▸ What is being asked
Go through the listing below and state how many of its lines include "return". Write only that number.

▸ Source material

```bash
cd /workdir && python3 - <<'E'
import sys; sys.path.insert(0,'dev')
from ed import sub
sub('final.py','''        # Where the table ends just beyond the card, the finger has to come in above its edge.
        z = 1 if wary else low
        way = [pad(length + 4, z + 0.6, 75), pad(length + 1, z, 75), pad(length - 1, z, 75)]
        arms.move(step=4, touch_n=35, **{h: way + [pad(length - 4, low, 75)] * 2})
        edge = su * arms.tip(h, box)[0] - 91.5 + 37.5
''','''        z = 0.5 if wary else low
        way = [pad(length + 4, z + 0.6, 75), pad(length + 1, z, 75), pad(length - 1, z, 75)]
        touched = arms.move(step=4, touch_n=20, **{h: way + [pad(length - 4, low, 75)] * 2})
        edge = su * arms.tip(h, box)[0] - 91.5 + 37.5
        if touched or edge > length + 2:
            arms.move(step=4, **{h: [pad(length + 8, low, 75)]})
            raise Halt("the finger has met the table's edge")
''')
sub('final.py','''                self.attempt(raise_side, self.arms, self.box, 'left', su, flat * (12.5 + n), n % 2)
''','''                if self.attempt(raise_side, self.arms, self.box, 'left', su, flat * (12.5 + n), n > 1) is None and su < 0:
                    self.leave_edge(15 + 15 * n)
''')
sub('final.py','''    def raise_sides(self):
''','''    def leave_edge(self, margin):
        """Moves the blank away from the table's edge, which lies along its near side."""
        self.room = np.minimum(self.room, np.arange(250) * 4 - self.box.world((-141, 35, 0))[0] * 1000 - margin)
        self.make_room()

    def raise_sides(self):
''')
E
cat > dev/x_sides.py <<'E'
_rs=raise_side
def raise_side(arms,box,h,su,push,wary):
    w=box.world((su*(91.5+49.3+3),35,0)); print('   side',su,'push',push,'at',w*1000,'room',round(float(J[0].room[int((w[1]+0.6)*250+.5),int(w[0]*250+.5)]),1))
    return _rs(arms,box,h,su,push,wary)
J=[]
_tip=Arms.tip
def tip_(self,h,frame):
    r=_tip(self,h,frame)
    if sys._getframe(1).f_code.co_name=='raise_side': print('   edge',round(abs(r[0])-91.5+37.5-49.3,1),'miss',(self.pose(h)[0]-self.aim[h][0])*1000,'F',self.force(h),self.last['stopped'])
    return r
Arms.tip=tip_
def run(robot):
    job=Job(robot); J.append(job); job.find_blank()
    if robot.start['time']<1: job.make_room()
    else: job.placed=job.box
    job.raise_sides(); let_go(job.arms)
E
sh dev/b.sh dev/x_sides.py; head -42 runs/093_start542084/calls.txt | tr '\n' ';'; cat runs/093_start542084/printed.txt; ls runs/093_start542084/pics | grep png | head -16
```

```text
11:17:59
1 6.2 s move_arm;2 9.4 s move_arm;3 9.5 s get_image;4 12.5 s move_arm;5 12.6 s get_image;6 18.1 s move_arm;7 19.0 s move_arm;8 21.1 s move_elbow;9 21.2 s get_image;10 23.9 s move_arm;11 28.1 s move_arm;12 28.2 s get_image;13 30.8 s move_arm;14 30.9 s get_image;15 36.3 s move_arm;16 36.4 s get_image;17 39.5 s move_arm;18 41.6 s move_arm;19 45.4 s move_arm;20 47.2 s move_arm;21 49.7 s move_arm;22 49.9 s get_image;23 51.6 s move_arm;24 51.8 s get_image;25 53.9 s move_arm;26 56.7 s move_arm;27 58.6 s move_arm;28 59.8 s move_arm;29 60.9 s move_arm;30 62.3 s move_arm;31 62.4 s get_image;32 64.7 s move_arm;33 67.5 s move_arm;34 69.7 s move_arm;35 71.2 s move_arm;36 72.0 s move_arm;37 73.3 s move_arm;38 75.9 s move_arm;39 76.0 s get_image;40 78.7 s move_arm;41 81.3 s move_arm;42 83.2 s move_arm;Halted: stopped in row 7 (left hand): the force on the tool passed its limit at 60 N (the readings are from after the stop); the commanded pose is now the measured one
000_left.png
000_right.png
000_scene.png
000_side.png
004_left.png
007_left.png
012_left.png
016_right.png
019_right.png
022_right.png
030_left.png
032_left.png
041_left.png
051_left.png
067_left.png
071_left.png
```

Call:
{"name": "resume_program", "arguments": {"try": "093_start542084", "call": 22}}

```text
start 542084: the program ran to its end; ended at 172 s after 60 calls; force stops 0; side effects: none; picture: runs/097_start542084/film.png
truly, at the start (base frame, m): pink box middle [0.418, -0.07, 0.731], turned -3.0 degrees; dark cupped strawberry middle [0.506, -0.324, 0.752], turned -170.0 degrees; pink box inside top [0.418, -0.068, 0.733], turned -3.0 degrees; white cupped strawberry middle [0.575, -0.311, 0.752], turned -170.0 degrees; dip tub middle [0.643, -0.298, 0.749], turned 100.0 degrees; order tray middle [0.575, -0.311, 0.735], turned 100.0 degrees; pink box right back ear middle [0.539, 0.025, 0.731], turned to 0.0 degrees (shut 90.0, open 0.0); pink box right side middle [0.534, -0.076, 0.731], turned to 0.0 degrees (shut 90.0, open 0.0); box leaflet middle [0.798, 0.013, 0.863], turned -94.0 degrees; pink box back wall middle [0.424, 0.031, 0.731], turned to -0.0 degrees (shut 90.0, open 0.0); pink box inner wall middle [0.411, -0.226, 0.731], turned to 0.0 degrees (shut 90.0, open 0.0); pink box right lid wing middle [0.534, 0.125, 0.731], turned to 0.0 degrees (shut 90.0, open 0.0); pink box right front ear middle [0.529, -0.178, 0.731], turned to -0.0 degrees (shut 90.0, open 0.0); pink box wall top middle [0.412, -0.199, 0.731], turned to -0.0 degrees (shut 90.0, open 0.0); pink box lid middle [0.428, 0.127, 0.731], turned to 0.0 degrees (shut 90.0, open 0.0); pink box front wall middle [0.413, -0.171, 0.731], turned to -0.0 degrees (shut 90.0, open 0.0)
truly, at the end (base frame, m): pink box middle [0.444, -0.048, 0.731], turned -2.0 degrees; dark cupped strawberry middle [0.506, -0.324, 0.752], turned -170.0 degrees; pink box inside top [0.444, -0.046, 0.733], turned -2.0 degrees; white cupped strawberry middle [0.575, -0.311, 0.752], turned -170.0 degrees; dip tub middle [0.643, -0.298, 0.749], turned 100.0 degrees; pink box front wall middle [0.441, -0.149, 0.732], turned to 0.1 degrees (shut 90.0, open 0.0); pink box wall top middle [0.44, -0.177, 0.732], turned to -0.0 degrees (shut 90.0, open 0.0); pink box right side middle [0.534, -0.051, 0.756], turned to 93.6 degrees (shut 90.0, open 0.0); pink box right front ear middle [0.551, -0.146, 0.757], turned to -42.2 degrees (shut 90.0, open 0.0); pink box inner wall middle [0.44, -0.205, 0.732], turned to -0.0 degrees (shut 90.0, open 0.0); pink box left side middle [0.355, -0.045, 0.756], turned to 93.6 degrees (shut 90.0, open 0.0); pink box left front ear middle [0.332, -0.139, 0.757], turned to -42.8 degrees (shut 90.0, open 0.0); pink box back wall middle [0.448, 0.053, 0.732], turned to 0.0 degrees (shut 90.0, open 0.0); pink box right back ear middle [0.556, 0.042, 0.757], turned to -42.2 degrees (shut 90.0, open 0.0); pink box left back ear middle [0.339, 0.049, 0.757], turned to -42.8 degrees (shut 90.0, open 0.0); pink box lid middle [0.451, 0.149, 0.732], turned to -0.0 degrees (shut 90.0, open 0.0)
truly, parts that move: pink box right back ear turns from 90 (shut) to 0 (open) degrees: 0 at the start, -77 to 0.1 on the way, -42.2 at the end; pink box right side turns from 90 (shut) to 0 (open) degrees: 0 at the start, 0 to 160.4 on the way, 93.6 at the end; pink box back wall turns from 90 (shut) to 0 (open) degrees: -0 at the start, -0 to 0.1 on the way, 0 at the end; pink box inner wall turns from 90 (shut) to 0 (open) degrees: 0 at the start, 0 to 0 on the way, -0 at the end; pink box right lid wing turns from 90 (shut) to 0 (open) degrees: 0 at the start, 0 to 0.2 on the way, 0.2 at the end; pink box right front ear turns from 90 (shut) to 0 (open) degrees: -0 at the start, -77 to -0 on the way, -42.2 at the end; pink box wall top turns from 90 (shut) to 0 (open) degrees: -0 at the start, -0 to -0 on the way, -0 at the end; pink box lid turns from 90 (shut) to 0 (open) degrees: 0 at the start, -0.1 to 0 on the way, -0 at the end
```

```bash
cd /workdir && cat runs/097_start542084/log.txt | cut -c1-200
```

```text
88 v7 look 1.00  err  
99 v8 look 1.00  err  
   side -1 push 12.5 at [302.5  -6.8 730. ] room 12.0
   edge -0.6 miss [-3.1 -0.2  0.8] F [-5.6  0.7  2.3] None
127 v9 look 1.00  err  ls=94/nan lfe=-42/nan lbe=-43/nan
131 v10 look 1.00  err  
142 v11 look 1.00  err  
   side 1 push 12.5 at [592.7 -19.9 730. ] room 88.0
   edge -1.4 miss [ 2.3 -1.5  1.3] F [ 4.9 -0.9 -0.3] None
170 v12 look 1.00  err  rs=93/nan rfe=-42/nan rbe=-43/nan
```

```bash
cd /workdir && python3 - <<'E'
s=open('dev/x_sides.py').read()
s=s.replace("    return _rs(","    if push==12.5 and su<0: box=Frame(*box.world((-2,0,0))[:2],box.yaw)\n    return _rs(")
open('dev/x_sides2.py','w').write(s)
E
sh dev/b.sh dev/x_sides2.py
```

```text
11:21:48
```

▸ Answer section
3